Implementation of a bundle to prevent FO in children on MV with pARDS and sepsis resulted in less PFO. We observed a decrease in MV duration and PICU LOS. Future studies are needed to address if PFS might have a positive impact on health outcomes.
液体超负荷(FO)与危重症儿童的不良预后相关。鼓励临床医生避免液体超负荷;然而,儿科中避免液体超负荷的策略尚无详尽描述。我们的目的是实施一项集束策略,以预防脓毒症和小儿急性呼吸窘迫综合征(pARDS)患儿出现液体超负荷,并将结果与一个历史队列进行比较。
在一个拥有12张床位的普通儿科重症监护病房(PICU)实施一项名为“预防性液体策略(PFS)”的质量改进措施,以预防早期液体超负荷。前瞻性招募符合pARDS和脓毒症标准且正在接受机械通气(MV)的婴儿。为作比较,回顾性分析了2015年一个具有相同纳入和排除标准的历史队列的数据。PFS集束包括:1. 将静脉输液量(MIVF)维持在需求量的50%;2. 减少药物用量;3. 动态监测前负荷指标以确定是否需要给予液体推注;4. 早期使用利尿剂;5. 早期开始肠内喂养。历史队列的治疗,即标准液体策略(SFS),是基于医生的偏好。峰值液体超负荷(PFO)是主要结局。PFO定义为最初72小时内最高的液体超负荷。液体超负荷计算为(累积液体输入量 - 累积输出量)/体重(kg)×100。每12小时记录72小时的液体输入/输出量。
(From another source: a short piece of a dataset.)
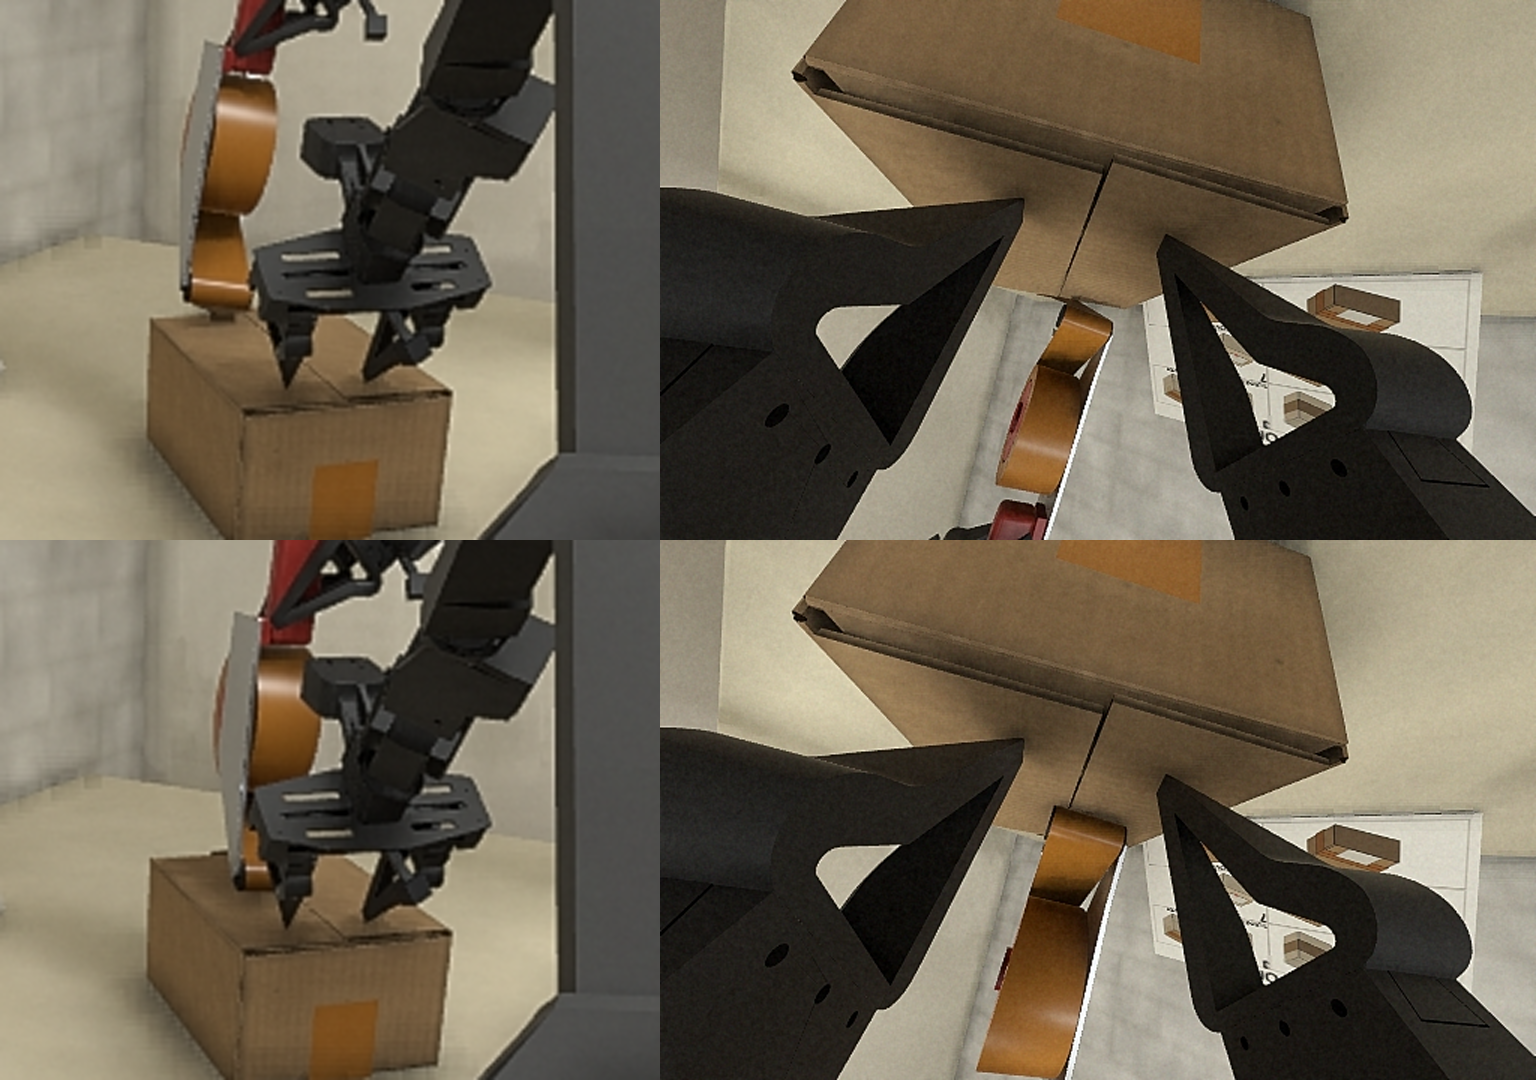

PFS组纳入37例患者(54%为男性,6个月(四分位间距[IQR]2,11)),SFS组39例(64%为男性,3个月(IQR1,7))。与SFS组(12% [IQR8.4 - 15.8])相比,PFS组的PFO较低(6.31% [IQR4.4 - 10])。入院后12小时起,PFS组的液体超负荷就低于SFS组[2.4(1.4,3.7) 对比 4.3(1.5,5.5),p < 0.01],且在研究期间一直保持。这些差异是由于液体输入量(MIVF和液体推注)较少。肾功能检查无差异。PFS组在最初24小时内红细胞悬液(PRBC)需求量为5%,低于SFS组的28%(p < 0.05)。PFS组的机械通气时长为81小时(58,98),SFS组为118小时(85,154)(p < 0.05)。PFS组的儿科重症监护病房住院时长为5(4, 7)天,SFS组为8(6, 10)天。
对接受MV治疗的pARDS和脓毒症患儿实施预防液体超负荷的集束措施,可降低PFO。我们观察到机械通气时长和儿科重症监护病房住院时长有所减少。未来需要开展研究,以确定PFS是否可能对健康结局产生积极影响。